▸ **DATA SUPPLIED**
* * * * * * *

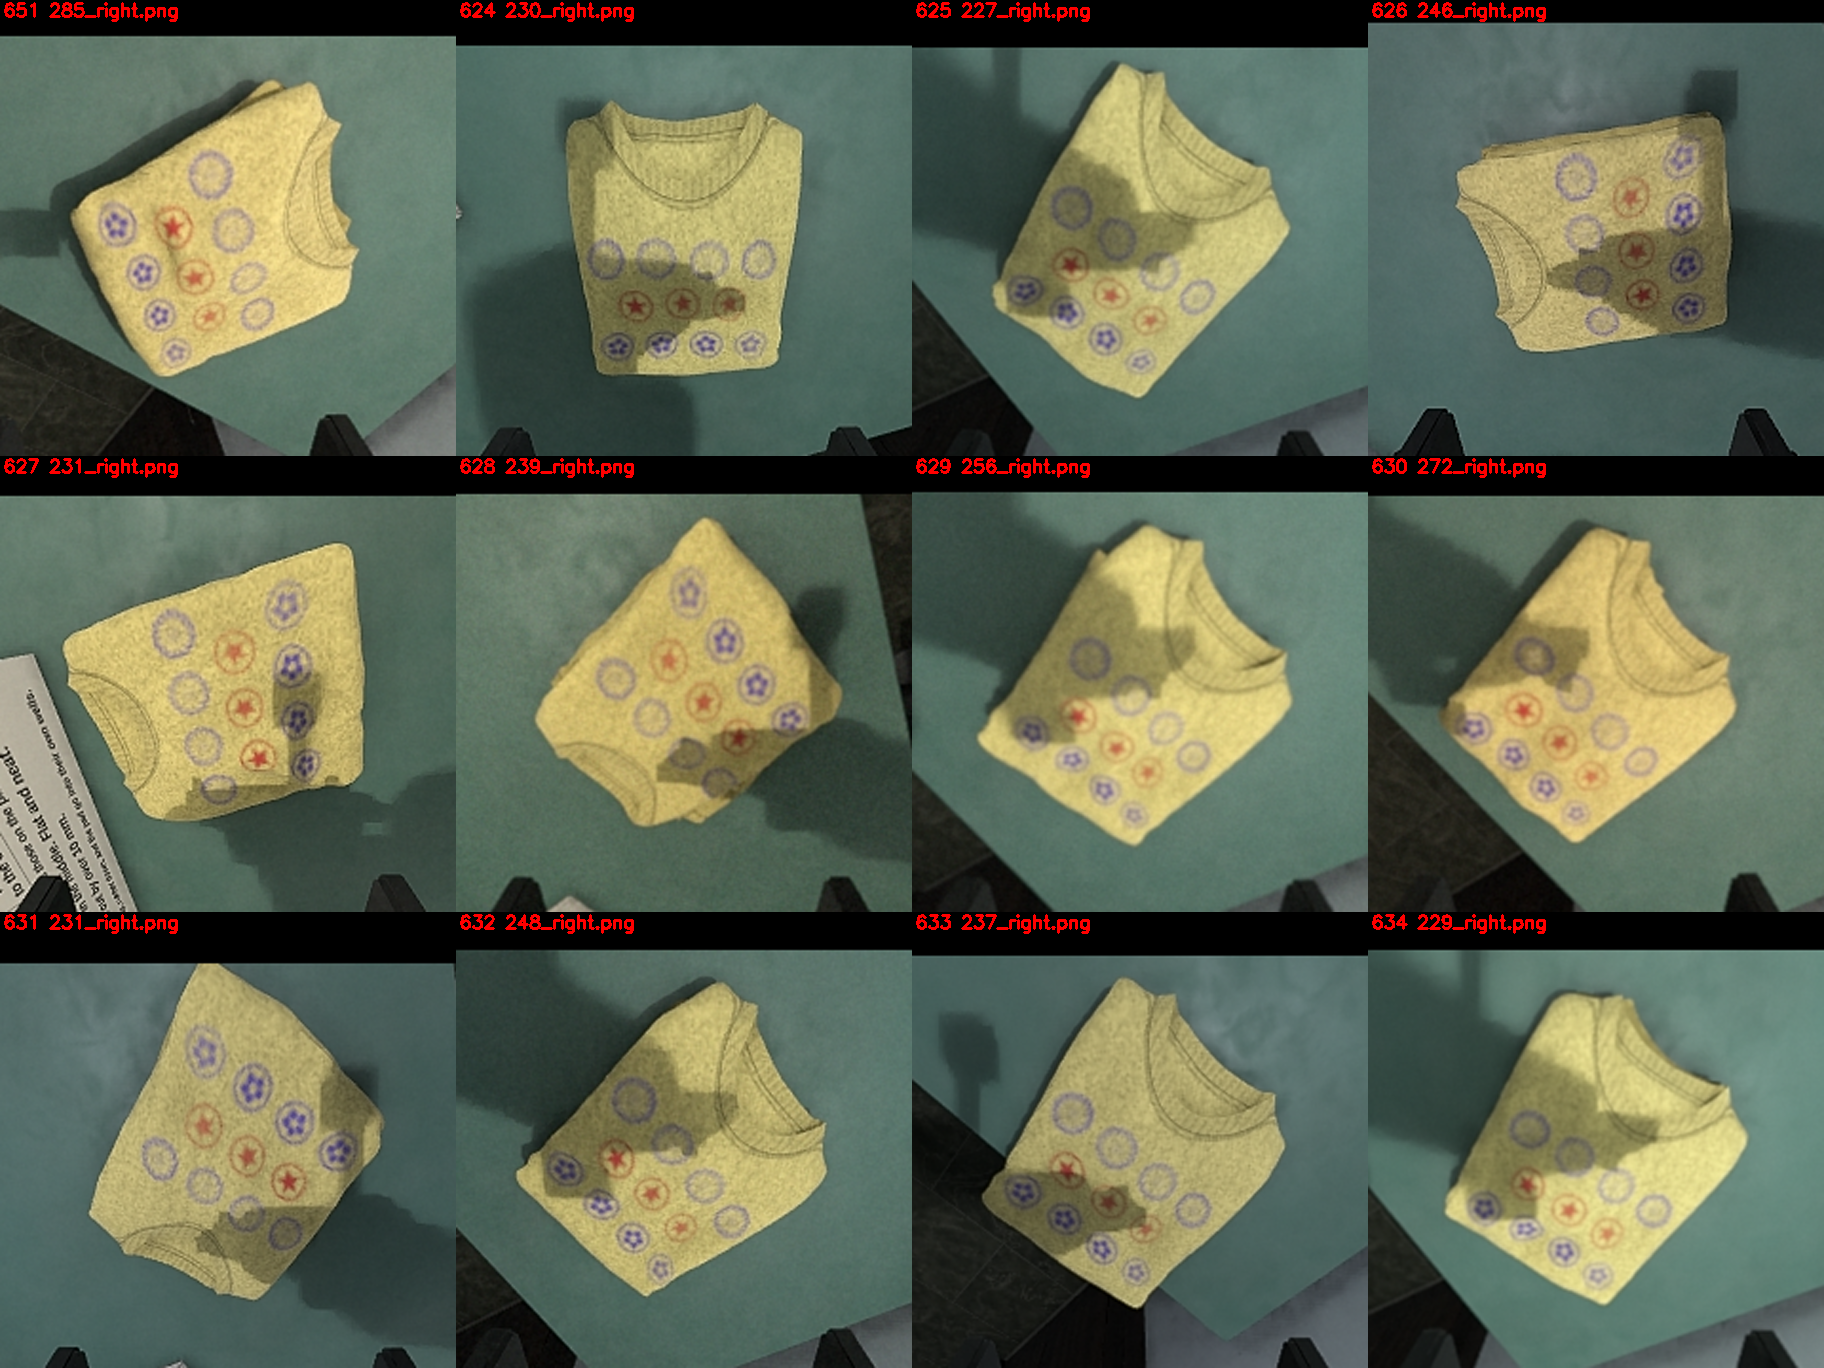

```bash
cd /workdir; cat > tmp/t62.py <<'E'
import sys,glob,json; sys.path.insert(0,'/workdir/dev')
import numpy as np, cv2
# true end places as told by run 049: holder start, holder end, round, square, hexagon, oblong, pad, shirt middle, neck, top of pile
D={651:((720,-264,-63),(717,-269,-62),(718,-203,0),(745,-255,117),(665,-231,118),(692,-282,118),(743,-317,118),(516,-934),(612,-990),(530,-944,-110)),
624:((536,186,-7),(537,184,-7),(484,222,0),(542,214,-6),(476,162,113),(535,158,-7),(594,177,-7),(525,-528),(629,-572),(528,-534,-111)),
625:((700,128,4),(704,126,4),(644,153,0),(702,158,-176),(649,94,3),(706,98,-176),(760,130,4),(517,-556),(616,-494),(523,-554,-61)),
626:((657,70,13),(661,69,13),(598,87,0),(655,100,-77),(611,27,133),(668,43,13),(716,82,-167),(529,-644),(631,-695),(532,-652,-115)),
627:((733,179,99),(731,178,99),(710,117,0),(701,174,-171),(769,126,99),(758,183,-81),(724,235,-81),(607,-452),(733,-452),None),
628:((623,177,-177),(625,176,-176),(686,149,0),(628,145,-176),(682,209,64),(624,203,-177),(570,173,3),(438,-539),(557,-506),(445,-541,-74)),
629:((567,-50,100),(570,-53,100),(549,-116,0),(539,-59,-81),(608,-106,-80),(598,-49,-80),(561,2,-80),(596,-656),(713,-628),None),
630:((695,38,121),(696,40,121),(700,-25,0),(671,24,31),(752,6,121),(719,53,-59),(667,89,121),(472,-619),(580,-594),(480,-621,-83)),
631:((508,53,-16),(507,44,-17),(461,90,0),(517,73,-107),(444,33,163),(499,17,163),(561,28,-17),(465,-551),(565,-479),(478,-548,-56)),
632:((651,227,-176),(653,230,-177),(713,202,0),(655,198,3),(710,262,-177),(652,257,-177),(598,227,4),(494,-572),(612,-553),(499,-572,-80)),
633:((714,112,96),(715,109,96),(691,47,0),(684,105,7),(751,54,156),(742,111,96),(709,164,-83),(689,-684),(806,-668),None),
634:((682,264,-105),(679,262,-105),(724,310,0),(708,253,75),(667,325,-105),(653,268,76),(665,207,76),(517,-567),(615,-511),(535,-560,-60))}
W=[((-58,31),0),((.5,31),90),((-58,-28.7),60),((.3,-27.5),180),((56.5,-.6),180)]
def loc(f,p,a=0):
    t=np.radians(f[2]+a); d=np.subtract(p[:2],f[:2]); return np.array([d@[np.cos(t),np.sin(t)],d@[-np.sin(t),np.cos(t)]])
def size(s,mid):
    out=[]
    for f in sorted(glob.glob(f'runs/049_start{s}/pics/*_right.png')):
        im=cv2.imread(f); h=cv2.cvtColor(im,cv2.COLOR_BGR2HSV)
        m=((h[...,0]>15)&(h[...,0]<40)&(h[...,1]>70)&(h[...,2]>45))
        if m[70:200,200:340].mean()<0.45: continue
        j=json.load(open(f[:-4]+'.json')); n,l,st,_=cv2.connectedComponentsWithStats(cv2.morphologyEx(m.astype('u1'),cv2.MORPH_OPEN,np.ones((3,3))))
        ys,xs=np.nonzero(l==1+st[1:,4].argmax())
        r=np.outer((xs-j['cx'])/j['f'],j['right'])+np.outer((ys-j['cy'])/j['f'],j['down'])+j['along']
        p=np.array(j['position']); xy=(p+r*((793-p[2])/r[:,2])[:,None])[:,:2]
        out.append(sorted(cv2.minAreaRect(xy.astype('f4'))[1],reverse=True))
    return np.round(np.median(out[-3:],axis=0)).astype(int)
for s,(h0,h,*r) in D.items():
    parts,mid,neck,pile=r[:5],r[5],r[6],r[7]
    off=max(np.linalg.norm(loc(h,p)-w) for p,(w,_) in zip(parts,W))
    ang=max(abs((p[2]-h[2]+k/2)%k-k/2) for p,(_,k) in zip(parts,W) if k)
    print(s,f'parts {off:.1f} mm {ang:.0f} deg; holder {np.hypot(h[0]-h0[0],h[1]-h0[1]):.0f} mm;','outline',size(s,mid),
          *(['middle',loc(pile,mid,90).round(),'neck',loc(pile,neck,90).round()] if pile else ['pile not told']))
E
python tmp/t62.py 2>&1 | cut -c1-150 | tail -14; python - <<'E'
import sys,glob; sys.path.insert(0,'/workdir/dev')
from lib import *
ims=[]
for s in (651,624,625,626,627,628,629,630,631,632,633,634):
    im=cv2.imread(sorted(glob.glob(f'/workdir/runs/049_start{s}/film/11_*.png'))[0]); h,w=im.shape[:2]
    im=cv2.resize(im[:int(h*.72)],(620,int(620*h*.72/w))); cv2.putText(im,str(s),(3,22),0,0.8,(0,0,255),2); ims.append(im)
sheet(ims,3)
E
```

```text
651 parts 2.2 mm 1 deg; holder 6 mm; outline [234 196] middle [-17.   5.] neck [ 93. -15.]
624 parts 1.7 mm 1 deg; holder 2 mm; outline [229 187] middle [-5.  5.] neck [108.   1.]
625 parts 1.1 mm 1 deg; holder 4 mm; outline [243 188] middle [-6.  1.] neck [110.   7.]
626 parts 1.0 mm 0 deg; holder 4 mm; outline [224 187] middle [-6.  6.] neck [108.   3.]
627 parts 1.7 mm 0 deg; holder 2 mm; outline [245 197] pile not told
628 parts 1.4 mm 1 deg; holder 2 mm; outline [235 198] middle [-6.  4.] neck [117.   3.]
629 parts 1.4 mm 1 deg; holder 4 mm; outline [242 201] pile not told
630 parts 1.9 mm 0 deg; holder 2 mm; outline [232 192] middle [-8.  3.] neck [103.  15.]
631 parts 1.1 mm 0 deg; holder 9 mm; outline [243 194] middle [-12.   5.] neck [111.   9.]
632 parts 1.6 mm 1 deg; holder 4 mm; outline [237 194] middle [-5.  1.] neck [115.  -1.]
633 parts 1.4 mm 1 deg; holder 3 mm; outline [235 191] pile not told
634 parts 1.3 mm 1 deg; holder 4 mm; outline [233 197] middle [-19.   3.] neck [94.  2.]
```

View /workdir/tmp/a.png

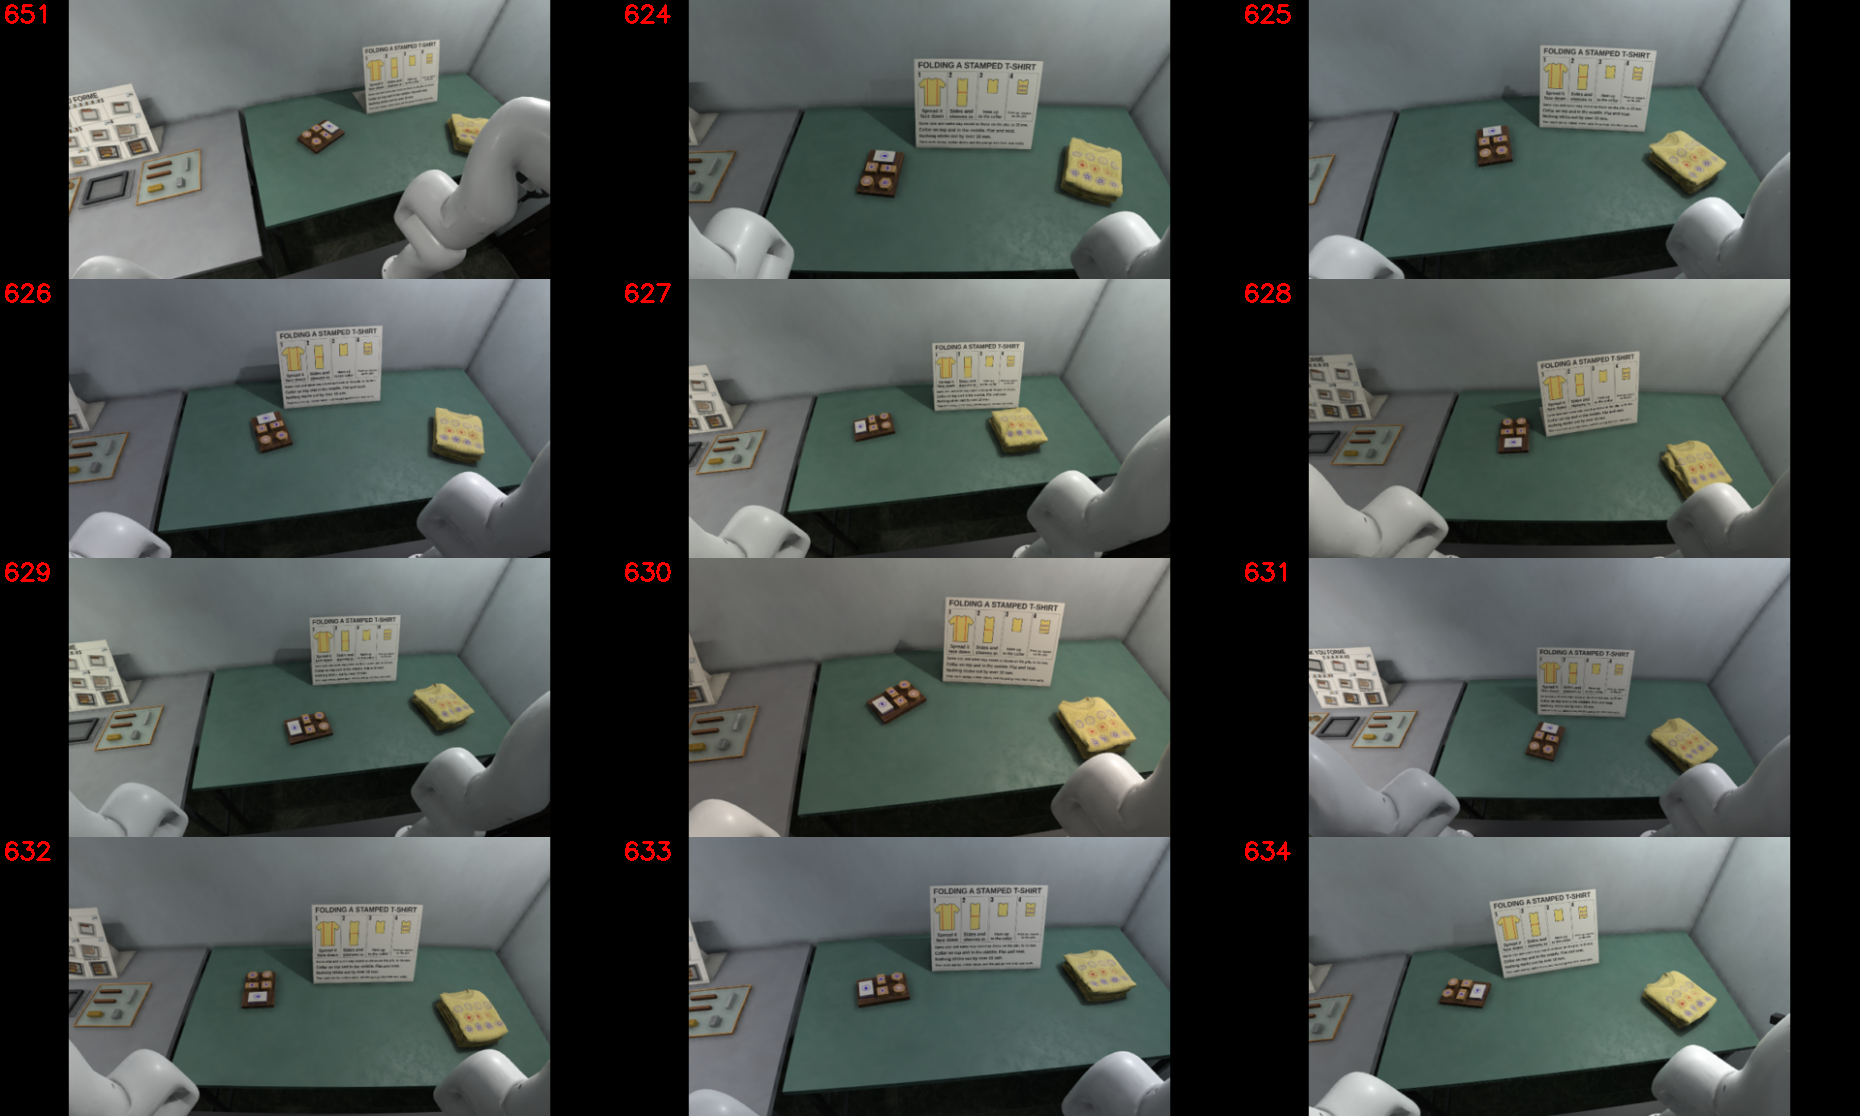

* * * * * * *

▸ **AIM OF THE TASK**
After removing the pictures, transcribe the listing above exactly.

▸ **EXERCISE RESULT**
```bash
cd /workdir; cat > tmp/t62.py <<'E'
import sys,glob,json; sys.path.insert(0,'/workdir/dev')
import numpy as np, cv2
# true end places as told by run 049: holder start, holder end, round, square, hexagon, oblong, pad, shirt middle, neck, top of pile
D={651:((720,-264,-63),(717,-269,-62),(718,-203,0),(745,-255,117),(665,-231,118),(692,-282,118),(743,-317,118),(516,-934),(612,-990),(530,-944,-110)),
624:((536,186,-7),(537,184,-7),(484,222,0),(542,214,-6),(476,162,113),(535,158,-7),(594,177,-7),(525,-528),(629,-572),(528,-534,-111)),
625:((700,128,4),(704,126,4),(644,153,0),(702,158,-176),(649,94,3),(706,98,-176),(760,130,4),(517,-556),(616,-494),(523,-554,-61)),
626:((657,70,13),(661,69,13),(598,87,0),(655,100,-77),(611,27,133),(668,43,13),(716,82,-167),(529,-644),(631,-695),(532,-652,-115)),
627:((733,179,99),(731,178,99),(710,117,0),(701,174,-171),(769,126,99),(758,183,-81),(724,235,-81),(607,-452),(733,-452),None),
628:((623,177,-177),(625,176,-176),(686,149,0),(628,145,-176),(682,209,64),(624,203,-177),(570,173,3),(438,-539),(557,-506),(445,-541,-74)),
629:((567,-50,100),(570,-53,100),(549,-116,0),(539,-59,-81),(608,-106,-80),(598,-49,-80),(561,2,-80),(596,-656),(713,-628),None),
630:((695,38,121),(696,40,121),(700,-25,0),(671,24,31),(752,6,121),(719,53,-59),(667,89,121),(472,-619),(580,-594),(480,-621,-83)),
631:((508,53,-16),(507,44,-17),(461,90,0),(517,73,-107),(444,33,163),(499,17,163),(561,28,-17),(465,-551),(565,-479),(478,-548,-56)),
632:((651,227,-176),(653,230,-177),(713,202,0),(655,198,3),(710,262,-177),(652,257,-177),(598,227,4),(494,-572),(612,-553),(499,-572,-80)),
633:((714,112,96),(715,109,96),(691,47,0),(684,105,7),(751,54,156),(742,111,96),(709,164,-83),(689,-684),(806,-668),None),
634:((682,264,-105),(679,262,-105),(724,310,0),(708,253,75),(667,325,-105),(653,268,76),(665,207,76),(517,-567),(615,-511),(535,-560,-60))}
W=[((-58,31),0),((.5,31),90),((-58,-28.7),60),((.3,-27.5),180),((56.5,-.6),180)]
def loc(f,p,a=0):
    t=np.radians(f[2]+a); d=np.subtract(p[:2],f[:2]); return np.array([d@[np.cos(t),np.sin(t)],d@[-np.sin(t),np.cos(t)]])
def size(s,mid):
    out=[]
    for f in sorted(glob.glob(f'runs/049_start{s}/pics/*_right.png')):
        im=cv2.imread(f); h=cv2.cvtColor(im,cv2.COLOR_BGR2HSV)
        m=((h[...,0]>15)&(h[...,0]<40)&(h[...,1]>70)&(h[...,2]>45))
        if m[70:200,200:340].mean()<0.45: continue
        j=json.load(open(f[:-4]+'.json')); n,l,st,_=cv2.connectedComponentsWithStats(cv2.morphologyEx(m.astype('u1'),cv2.MORPH_OPEN,np.ones((3,3))))
        ys,xs=np.nonzero(l==1+st[1:,4].argmax())
        r=np.outer((xs-j['cx'])/j['f'],j['right'])+np.outer((ys-j['cy'])/j['f'],j['down'])+j['along']
        p=np.array(j['position']); xy=(p+r*((793-p[2])/r[:,2])[:,None])[:,:2]
        out.append(sorted(cv2.minAreaRect(xy.astype('f4'))[1],reverse=True))
    return np.round(np.median(out[-3:],axis=0)).astype(int)
for s,(h0,h,*r) in D.items():
    parts,mid,neck,pile=r[:5],r[5],r[6],r[7]
    off=max(np.linalg.norm(loc(h,p)-w) for p,(w,_) in zip(parts,W))
    ang=max(abs((p[2]-h[2]+k/2)%k-k/2) for p,(_,k) in zip(parts,W) if k)
    print(s,f'parts {off:.1f} mm {ang:.0f} deg; holder {np.hypot(h[0]-h0[0],h[1]-h0[1]):.0f} mm;','outline',size(s,mid),
          *(['middle',loc(pile,mid,90).round(),'neck',loc(pile,neck,90).round()] if pile else ['pile not told']))
E
python tmp/t62.py 2>&1 | cut -c1-150 | tail -14; python - <<'E'
import sys,glob; sys.path.insert(0,'/workdir/dev')
from lib import *
ims=[]
for s in (651,624,625,626,627,628,629,630,631,632,633,634):
    im=cv2.imread(sorted(glob.glob(f'/workdir/runs/049_start{s}/film/11_*.png'))[0]); h,w=im.shape[:2]
    im=cv2.resize(im[:int(h*.72)],(620,int(620*h*.72/w))); cv2.putText(im,str(s),(3,22),0,0.8,(0,0,255),2); ims.append(im)
sheet(ims,3)
E
```

```text
651 parts 2.2 mm 1 deg; holder 6 mm; outline [234 196] middle [-17.   5.] neck [ 93. -15.]
624 parts 1.7 mm 1 deg; holder 2 mm; outline [229 187] middle [-5.  5.] neck [108.   1.]
625 parts 1.1 mm 1 deg; holder 4 mm; outline [243 188] middle [-6.  1.] neck [110.   7.]
626 parts 1.0 mm 0 deg; holder 4 mm; outline [224 187] middle [-6.  6.] neck [108.   3.]
627 parts 1.7 mm 0 deg; holder 2 mm; outline [245 197] pile not told
628 parts 1.4 mm 1 deg; holder 2 mm; outline [235 198] middle [-6.  4.] neck [117.   3.]
629 parts 1.4 mm 1 deg; holder 4 mm; outline [242 201] pile not told
630 parts 1.9 mm 0 deg; holder 2 mm; outline [232 192] middle [-8.  3.] neck [103.  15.]
631 parts 1.1 mm 0 deg; holder 9 mm; outline [243 194] middle [-12.   5.] neck [111.   9.]
632 parts 1.6 mm 1 deg; holder 4 mm; outline [237 194] middle [-5.  1.] neck [115.  -1.]
633 parts 1.4 mm 1 deg; holder 3 mm; outline [235 191] pile not told
634 parts 1.3 mm 1 deg; holder 4 mm; outline [233 197] middle [-19.   3.] neck [94.  2.]
```

View /workdir/tmp/a.png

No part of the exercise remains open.